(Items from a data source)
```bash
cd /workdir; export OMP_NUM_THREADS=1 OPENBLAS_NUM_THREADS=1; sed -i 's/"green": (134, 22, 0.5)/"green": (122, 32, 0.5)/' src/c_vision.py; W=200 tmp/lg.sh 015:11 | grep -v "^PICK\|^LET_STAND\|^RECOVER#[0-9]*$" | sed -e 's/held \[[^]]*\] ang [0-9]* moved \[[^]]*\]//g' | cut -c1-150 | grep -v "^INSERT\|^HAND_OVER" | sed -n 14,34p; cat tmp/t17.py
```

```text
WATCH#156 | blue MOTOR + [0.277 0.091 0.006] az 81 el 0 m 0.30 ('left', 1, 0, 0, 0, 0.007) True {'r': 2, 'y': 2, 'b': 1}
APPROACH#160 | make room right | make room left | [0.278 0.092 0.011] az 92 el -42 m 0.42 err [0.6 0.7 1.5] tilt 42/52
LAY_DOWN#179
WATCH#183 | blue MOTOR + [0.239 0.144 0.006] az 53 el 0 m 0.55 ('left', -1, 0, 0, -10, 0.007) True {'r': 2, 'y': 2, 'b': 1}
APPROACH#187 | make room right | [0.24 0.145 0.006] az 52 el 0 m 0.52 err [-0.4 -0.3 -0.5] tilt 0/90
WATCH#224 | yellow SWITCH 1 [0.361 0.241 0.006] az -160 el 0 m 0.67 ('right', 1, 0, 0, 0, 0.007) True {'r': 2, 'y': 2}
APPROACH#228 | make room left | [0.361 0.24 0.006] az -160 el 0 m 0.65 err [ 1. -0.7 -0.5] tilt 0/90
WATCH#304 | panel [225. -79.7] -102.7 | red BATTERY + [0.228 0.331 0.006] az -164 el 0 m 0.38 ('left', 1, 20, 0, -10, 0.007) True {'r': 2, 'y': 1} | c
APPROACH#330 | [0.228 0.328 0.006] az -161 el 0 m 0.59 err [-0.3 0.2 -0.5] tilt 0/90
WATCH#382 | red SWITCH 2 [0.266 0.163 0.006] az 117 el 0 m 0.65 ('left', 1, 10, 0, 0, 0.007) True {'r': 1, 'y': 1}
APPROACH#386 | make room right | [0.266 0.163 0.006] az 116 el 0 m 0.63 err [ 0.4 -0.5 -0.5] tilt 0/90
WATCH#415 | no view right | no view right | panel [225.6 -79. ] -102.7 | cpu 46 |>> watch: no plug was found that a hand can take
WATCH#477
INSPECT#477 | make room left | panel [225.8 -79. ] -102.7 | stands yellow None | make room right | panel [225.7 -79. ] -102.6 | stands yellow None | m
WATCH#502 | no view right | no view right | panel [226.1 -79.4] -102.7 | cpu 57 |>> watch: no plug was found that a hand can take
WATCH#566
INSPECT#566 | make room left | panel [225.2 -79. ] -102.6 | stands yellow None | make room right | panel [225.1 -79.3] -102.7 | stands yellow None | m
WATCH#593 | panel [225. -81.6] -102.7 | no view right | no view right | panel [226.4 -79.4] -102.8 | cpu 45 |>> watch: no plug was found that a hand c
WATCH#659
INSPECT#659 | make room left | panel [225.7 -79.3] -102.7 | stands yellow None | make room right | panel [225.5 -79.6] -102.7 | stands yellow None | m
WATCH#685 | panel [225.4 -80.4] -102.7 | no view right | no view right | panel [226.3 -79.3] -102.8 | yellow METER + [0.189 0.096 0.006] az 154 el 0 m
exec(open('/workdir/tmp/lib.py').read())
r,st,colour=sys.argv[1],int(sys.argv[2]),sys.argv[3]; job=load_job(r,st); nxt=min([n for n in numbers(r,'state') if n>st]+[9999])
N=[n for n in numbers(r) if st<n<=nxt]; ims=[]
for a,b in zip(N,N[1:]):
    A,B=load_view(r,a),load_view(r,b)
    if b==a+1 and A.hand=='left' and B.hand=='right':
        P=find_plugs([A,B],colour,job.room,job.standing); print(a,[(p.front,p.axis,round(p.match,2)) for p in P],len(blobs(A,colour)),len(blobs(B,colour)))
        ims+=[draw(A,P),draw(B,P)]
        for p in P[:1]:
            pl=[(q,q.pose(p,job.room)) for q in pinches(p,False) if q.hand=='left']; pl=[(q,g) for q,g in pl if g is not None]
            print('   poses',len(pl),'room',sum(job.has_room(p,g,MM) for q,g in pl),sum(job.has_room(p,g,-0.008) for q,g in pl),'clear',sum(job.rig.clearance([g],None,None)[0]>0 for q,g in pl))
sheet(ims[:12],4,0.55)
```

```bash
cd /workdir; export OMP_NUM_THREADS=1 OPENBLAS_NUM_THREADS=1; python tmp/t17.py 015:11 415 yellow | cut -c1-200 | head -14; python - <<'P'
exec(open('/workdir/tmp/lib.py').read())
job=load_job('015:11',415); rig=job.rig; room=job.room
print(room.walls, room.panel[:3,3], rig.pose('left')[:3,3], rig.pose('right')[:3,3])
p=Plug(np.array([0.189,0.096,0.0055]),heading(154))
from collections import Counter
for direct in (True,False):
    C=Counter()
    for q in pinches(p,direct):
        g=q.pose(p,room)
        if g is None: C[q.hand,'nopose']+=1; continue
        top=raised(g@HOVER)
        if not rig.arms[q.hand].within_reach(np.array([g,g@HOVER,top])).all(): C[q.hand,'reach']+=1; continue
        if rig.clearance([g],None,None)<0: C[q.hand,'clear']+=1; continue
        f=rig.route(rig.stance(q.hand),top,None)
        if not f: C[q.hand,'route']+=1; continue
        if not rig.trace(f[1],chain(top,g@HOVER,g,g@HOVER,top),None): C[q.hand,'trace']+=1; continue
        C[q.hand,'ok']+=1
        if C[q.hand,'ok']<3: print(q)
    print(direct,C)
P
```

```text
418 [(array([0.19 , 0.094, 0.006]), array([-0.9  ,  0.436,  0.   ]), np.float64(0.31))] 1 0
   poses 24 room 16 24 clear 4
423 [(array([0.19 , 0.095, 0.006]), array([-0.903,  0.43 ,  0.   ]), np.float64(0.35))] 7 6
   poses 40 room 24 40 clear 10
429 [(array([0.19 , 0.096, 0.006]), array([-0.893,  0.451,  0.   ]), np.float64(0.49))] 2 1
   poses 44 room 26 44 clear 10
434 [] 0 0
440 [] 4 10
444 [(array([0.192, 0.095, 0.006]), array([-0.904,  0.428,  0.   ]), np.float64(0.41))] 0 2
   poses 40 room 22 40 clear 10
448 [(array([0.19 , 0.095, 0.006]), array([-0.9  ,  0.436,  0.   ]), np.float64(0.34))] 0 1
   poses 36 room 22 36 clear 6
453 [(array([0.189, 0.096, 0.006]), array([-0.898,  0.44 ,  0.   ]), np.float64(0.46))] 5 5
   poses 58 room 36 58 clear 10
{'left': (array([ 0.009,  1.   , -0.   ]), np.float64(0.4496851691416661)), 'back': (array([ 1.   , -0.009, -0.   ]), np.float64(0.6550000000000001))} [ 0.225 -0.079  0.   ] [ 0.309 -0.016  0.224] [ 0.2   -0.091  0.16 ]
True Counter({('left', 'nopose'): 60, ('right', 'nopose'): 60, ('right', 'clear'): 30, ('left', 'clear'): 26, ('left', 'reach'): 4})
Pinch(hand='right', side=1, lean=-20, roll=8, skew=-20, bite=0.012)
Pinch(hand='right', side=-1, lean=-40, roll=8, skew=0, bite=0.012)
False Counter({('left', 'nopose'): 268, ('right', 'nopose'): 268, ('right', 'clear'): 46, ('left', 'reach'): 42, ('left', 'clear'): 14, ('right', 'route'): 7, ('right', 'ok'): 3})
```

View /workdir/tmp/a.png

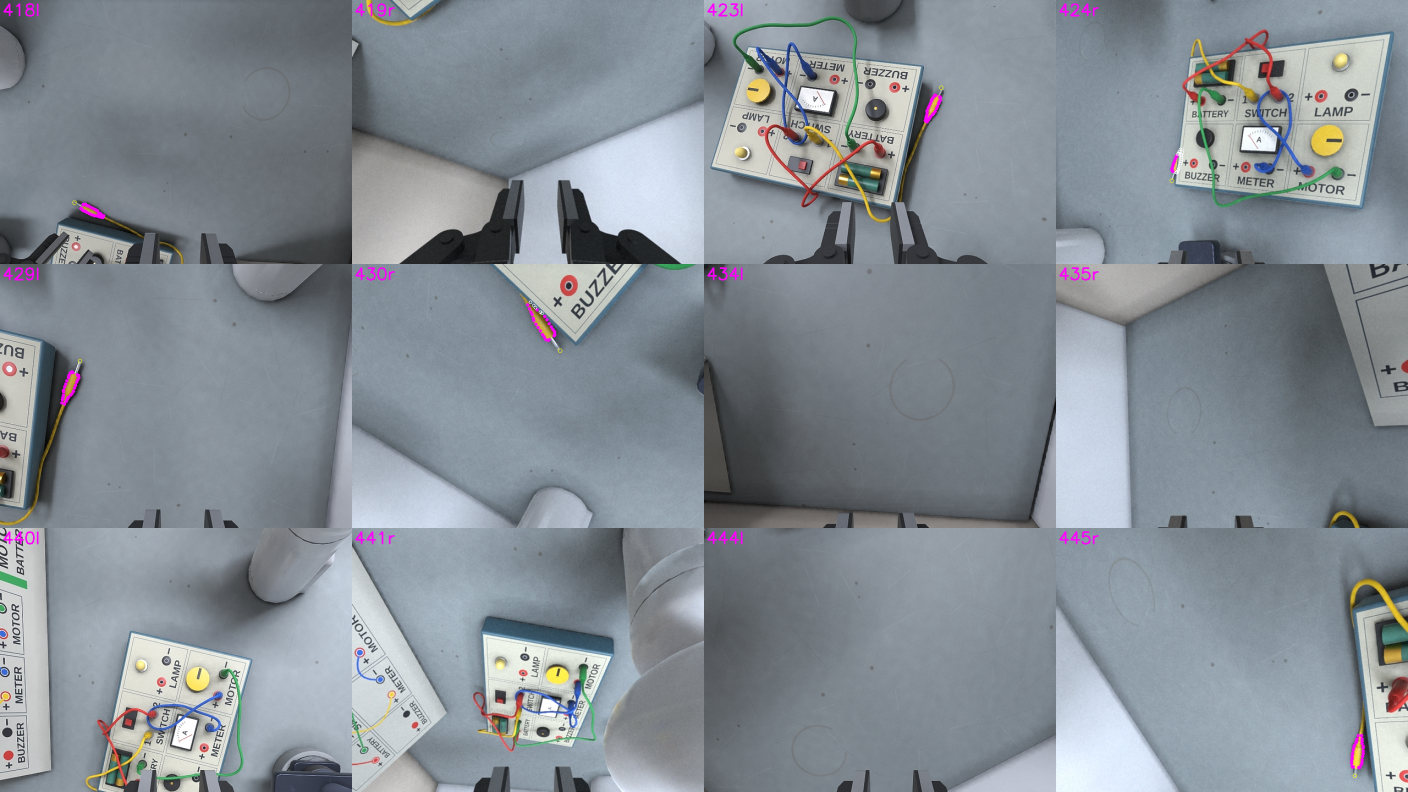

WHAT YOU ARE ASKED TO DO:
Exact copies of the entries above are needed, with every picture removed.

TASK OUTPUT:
```bash
cd /workdir; export OMP_NUM_THREADS=1 OPENBLAS_NUM_THREADS=1; sed -i 's/"green": (134, 22, 0.5)/"green": (122, 32, 0.5)/' src/c_vision.py; W=200 tmp/lg.sh 015:11 | grep -v "^PICK\|^LET_STAND\|^RECOVER#[0-9]*$" | sed -e 's/held \[[^]]*\] ang [0-9]* moved \[[^]]*\]//g' | cut -c1-150 | grep -v "^INSERT\|^HAND_OVER" | sed -n 14,34p; cat tmp/t17.py
```

```text
WATCH#156 | blue MOTOR + [0.277 0.091 0.006] az 81 el 0 m 0.30 ('left', 1, 0, 0, 0, 0.007) True {'r': 2, 'y': 2, 'b': 1}
APPROACH#160 | make room right | make room left | [0.278 0.092 0.011] az 92 el -42 m 0.42 err [0.6 0.7 1.5] tilt 42/52
LAY_DOWN#179
WATCH#183 | blue MOTOR + [0.239 0.144 0.006] az 53 el 0 m 0.55 ('left', -1, 0, 0, -10, 0.007) True {'r': 2, 'y': 2, 'b': 1}
APPROACH#187 | make room right | [0.24 0.145 0.006] az 52 el 0 m 0.52 err [-0.4 -0.3 -0.5] tilt 0/90
WATCH#224 | yellow SWITCH 1 [0.361 0.241 0.006] az -160 el 0 m 0.67 ('right', 1, 0, 0, 0, 0.007) True {'r': 2, 'y': 2}
APPROACH#228 | make room left | [0.361 0.24 0.006] az -160 el 0 m 0.65 err [ 1. -0.7 -0.5] tilt 0/90
WATCH#304 | panel [225. -79.7] -102.7 | red BATTERY + [0.228 0.331 0.006] az -164 el 0 m 0.38 ('left', 1, 20, 0, -10, 0.007) True {'r': 2, 'y': 1} | c
APPROACH#330 | [0.228 0.328 0.006] az -161 el 0 m 0.59 err [-0.3 0.2 -0.5] tilt 0/90
WATCH#382 | red SWITCH 2 [0.266 0.163 0.006] az 117 el 0 m 0.65 ('left', 1, 10, 0, 0, 0.007) True {'r': 1, 'y': 1}
APPROACH#386 | make room right | [0.266 0.163 0.006] az 116 el 0 m 0.63 err [ 0.4 -0.5 -0.5] tilt 0/90
WATCH#415 | no view right | no view right | panel [225.6 -79. ] -102.7 | cpu 46 |>> watch: no plug was found that a hand can take
WATCH#477
INSPECT#477 | make room left | panel [225.8 -79. ] -102.7 | stands yellow None | make room right | panel [225.7 -79. ] -102.6 | stands yellow None | m
WATCH#502 | no view right | no view right | panel [226.1 -79.4] -102.7 | cpu 57 |>> watch: no plug was found that a hand can take
WATCH#566
INSPECT#566 | make room left | panel [225.2 -79. ] -102.6 | stands yellow None | make room right | panel [225.1 -79.3] -102.7 | stands yellow None | m
WATCH#593 | panel [225. -81.6] -102.7 | no view right | no view right | panel [226.4 -79.4] -102.8 | cpu 45 |>> watch: no plug was found that a hand c
WATCH#659
INSPECT#659 | make room left | panel [225.7 -79.3] -102.7 | stands yellow None | make room right | panel [225.5 -79.6] -102.7 | stands yellow None | m
WATCH#685 | panel [225.4 -80.4] -102.7 | no view right | no view right | panel [226.3 -79.3] -102.8 | yellow METER + [0.189 0.096 0.006] az 154 el 0 m
exec(open('/workdir/tmp/lib.py').read())
r,st,colour=sys.argv[1],int(sys.argv[2]),sys.argv[3]; job=load_job(r,st); nxt=min([n for n in numbers(r,'state') if n>st]+[9999])
N=[n for n in numbers(r) if st<n<=nxt]; ims=[]
for a,b in zip(N,N[1:]):
    A,B=load_view(r,a),load_view(r,b)
    if b==a+1 and A.hand=='left' and B.hand=='right':
        P=find_plugs([A,B],colour,job.room,job.standing); print(a,[(p.front,p.axis,round(p.match,2)) for p in P],len(blobs(A,colour)),len(blobs(B,colour)))
        ims+=[draw(A,P),draw(B,P)]
        for p in P[:1]:
            pl=[(q,q.pose(p,job.room)) for q in pinches(p,False) if q.hand=='left']; pl=[(q,g) for q,g in pl if g is not None]
            print('   poses',len(pl),'room',sum(job.has_room(p,g,MM) for q,g in pl),sum(job.has_room(p,g,-0.008) for q,g in pl),'clear',sum(job.rig.clearance([g],None,None)[0]>0 for q,g in pl))
sheet(ims[:12],4,0.55)
```

```bash
cd /workdir; export OMP_NUM_THREADS=1 OPENBLAS_NUM_THREADS=1; python tmp/t17.py 015:11 415 yellow | cut -c1-200 | head -14; python - <<'P'
exec(open('/workdir/tmp/lib.py').read())
job=load_job('015:11',415); rig=job.rig; room=job.room
print(room.walls, room.panel[:3,3], rig.pose('left')[:3,3], rig.pose('right')[:3,3])
p=Plug(np.array([0.189,0.096,0.0055]),heading(154))
from collections import Counter
for direct in (True,False):
    C=Counter()
    for q in pinches(p,direct):
        g=q.pose(p,room)
        if g is None: C[q.hand,'nopose']+=1; continue
        top=raised(g@HOVER)
        if not rig.arms[q.hand].within_reach(np.array([g,g@HOVER,top])).all(): C[q.hand,'reach']+=1; continue
        if rig.clearance([g],None,None)<0: C[q.hand,'clear']+=1; continue
        f=rig.route(rig.stance(q.hand),top,None)
        if not f: C[q.hand,'route']+=1; continue
        if not rig.trace(f[1],chain(top,g@HOVER,g,g@HOVER,top),None): C[q.hand,'trace']+=1; continue
        C[q.hand,'ok']+=1
        if C[q.hand,'ok']<3: print(q)
    print(direct,C)
P
```

```text
418 [(array([0.19 , 0.094, 0.006]), array([-0.9  ,  0.436,  0.   ]), np.float64(0.31))] 1 0
   poses 24 room 16 24 clear 4
423 [(array([0.19 , 0.095, 0.006]), array([-0.903,  0.43 ,  0.   ]), np.float64(0.35))] 7 6
   poses 40 room 24 40 clear 10
429 [(array([0.19 , 0.096, 0.006]), array([-0.893,  0.451,  0.   ]), np.float64(0.49))] 2 1
   poses 44 room 26 44 clear 10
434 [] 0 0
440 [] 4 10
444 [(array([0.192, 0.095, 0.006]), array([-0.904,  0.428,  0.   ]), np.float64(0.41))] 0 2
   poses 40 room 22 40 clear 10
448 [(array([0.19 , 0.095, 0.006]), array([-0.9  ,  0.436,  0.   ]), np.float64(0.34))] 0 1
   poses 36 room 22 36 clear 6
453 [(array([0.189, 0.096, 0.006]), array([-0.898,  0.44 ,  0.   ]), np.float64(0.46))] 5 5
   poses 58 room 36 58 clear 10
{'left': (array([ 0.009,  1.   , -0.   ]), np.float64(0.4496851691416661)), 'back': (array([ 1.   , -0.009, -0.   ]), np.float64(0.6550000000000001))} [ 0.225 -0.079  0.   ] [ 0.309 -0.016  0.224] [ 0.2   -0.091  0.16 ]
True Counter({('left', 'nopose'): 60, ('right', 'nopose'): 60, ('right', 'clear'): 30, ('left', 'clear'): 26, ('left', 'reach'): 4})
Pinch(hand='right', side=1, lean=-20, roll=8, skew=-20, bite=0.012)
Pinch(hand='right', side=-1, lean=-40, roll=8, skew=0, bite=0.012)
False Counter({('left', 'nopose'): 268, ('right', 'nopose'): 268, ('right', 'clear'): 46, ('left', 'reach'): 42, ('left', 'clear'): 14, ('right', 'route'): 7, ('right', 'ok'): 3})
```

View /workdir/tmp/a.png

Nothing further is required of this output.